Which makes these revelations good for our son while simultaneously making them incredibly hard for us.

The good part is that Asher recognizes these actions as wrong. He is confessing them to us, to his leaders, and ultimately to law enforcement. He is not rationalizing that they aren’t that big of a deal or that he was so much younger when they occurred that they don’t pertain to his current situation. He is not trying to avoid them. He is facing the truth that he did these things for selfish reasons and that motivation, alone, makes them wrong.

The hard part is that we have a moral duty to engage with these two families and share with them what Asher did. We no longer have control over this situation. There are now people involved who own part of this story and can make of it what they will. They can press charges. They can share without discretion. They can blame us. They can do anything – because we can’t control them.

I can’t control this.

Suddenly my faith in the goodness of God must be the bedrock for everything. Nothing else will carry me. I can’t hide behind a lie that says, “At least Asher didn’t hurt anyone outside of our family.” I can’t force the situation to be something it is not, which means I can’t preach to my son the power and healing available through bringing things into the light and then refuse to do the same.

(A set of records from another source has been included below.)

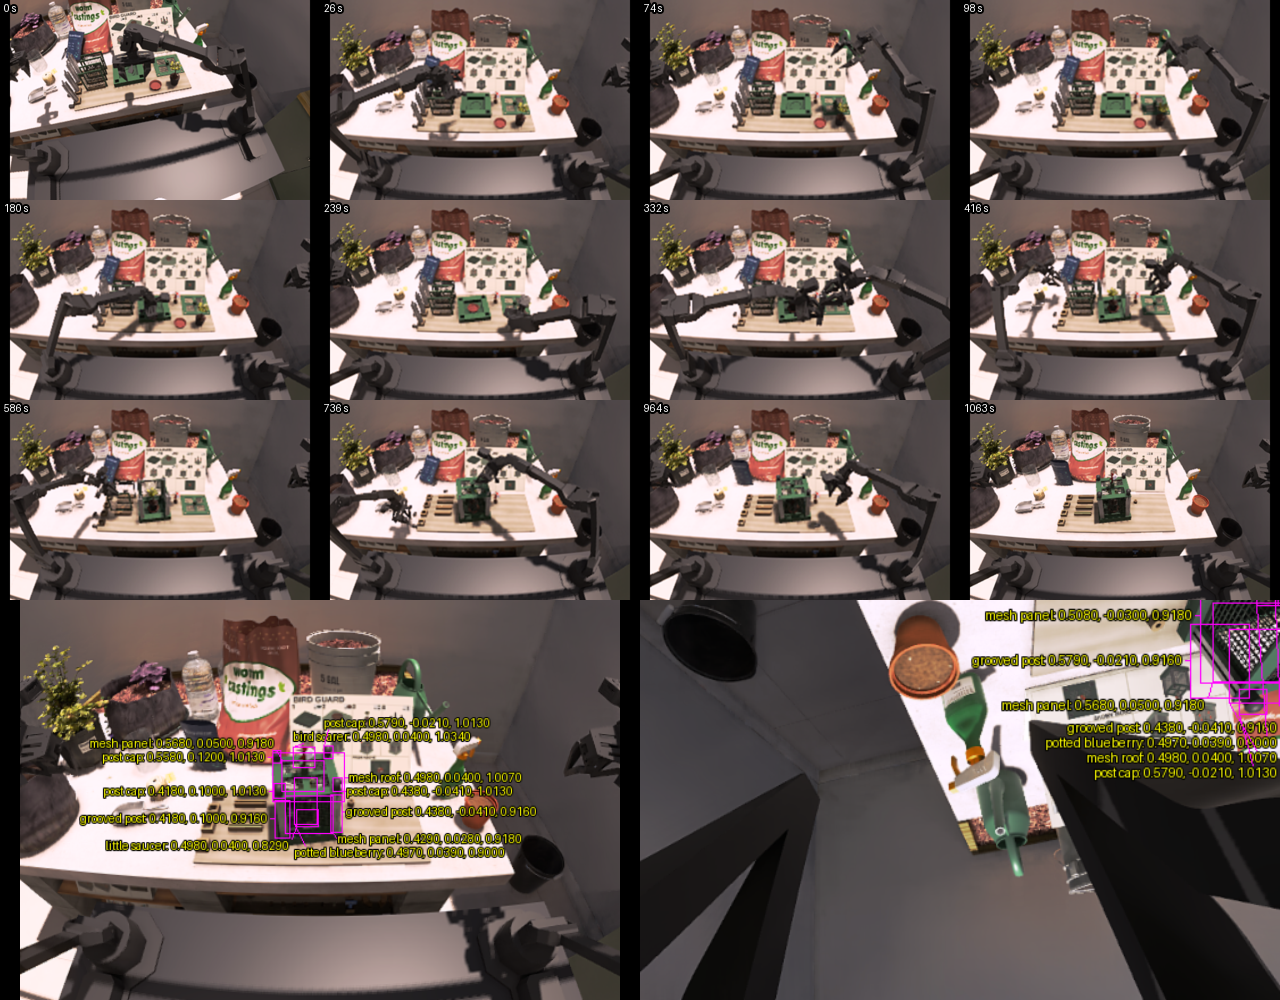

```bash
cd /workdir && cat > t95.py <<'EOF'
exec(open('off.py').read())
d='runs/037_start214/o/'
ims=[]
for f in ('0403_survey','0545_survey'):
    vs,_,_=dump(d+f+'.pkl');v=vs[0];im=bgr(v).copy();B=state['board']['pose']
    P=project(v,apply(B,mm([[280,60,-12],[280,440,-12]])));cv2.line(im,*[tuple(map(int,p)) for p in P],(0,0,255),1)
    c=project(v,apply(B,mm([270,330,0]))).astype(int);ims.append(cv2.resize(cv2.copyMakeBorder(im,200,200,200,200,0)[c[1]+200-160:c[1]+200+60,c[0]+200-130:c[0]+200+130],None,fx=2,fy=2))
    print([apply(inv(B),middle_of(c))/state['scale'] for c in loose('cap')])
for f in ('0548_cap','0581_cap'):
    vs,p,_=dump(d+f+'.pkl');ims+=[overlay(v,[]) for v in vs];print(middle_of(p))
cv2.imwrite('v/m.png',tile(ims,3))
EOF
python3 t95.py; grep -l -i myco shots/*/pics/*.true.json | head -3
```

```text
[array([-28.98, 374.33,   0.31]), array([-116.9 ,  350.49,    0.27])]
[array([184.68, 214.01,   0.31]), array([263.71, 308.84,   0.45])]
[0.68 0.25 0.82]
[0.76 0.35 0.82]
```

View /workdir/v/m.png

Just a few verses before Psalm 16:9 it reads:

By steadfast love and faithfulness iniquity is atoned for,
    and by the fear of the Lord one turns away from evil.
When a man’s ways please the Lord,
    he makes even his enemies to be at peace with him.
Psalm 16:6-7

So, I pray that God is pleased with Asher’s heart to choose confession. I pray Asher is beginning to fear the Lord and recognizes that he must turn away from all his evil ways in order to be healed. I pray that our efforts to connect with these two families are pleasing to God and that regardless of how they feel, Christ will bring peace between us. And lastly, I pray that as I continue to walk forward on the path my mind selected, I remain humble and teachable so I softly yield to the greater design that Jesus has upon me.